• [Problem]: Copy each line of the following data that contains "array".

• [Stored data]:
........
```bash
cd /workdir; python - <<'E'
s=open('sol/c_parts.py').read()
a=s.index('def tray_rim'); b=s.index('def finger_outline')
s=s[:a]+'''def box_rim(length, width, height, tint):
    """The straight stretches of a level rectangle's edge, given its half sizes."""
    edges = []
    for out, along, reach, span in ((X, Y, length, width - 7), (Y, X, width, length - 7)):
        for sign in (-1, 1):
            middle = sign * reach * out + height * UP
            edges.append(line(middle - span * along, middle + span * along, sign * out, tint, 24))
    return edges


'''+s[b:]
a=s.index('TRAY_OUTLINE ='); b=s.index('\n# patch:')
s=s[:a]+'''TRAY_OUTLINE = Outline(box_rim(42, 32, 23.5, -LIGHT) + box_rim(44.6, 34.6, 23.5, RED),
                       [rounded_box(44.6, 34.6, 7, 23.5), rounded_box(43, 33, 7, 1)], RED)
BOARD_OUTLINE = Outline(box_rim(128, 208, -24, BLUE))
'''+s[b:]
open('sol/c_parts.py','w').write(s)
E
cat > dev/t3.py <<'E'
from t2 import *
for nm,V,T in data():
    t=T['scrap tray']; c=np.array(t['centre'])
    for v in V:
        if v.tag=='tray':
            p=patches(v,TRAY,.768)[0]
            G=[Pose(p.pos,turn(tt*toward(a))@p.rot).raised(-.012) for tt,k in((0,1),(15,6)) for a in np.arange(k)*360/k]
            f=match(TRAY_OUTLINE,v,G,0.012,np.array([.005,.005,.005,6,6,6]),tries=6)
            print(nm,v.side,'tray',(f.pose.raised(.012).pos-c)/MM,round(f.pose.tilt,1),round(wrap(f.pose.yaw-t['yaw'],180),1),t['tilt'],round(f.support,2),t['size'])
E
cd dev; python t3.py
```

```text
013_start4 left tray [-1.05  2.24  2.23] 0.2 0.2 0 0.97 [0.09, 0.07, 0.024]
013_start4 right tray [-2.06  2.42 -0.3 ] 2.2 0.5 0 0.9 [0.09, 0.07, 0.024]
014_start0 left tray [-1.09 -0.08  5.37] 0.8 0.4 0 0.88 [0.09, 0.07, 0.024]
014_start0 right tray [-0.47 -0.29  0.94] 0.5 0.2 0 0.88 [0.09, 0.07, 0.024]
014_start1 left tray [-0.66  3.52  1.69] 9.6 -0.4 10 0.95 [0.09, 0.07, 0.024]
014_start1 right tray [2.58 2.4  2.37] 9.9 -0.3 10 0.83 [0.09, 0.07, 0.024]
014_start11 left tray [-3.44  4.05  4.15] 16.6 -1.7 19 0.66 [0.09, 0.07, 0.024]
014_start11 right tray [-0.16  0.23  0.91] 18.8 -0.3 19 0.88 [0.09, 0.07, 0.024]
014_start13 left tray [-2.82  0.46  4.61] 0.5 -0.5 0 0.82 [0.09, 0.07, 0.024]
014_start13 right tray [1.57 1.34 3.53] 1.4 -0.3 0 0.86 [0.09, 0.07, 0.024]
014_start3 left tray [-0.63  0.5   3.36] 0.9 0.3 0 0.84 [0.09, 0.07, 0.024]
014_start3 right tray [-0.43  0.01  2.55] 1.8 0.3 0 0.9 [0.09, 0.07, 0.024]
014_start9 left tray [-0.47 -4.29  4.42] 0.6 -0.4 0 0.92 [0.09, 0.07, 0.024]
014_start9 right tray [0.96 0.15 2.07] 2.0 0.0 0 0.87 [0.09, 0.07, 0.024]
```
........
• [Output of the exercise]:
    t=T['scrap tray']; c=np.array(t['centre'])
            f=match(TRAY_OUTLINE,v,G,0.012,np.array([.005,.005,.005,6,6,6]),tries=6)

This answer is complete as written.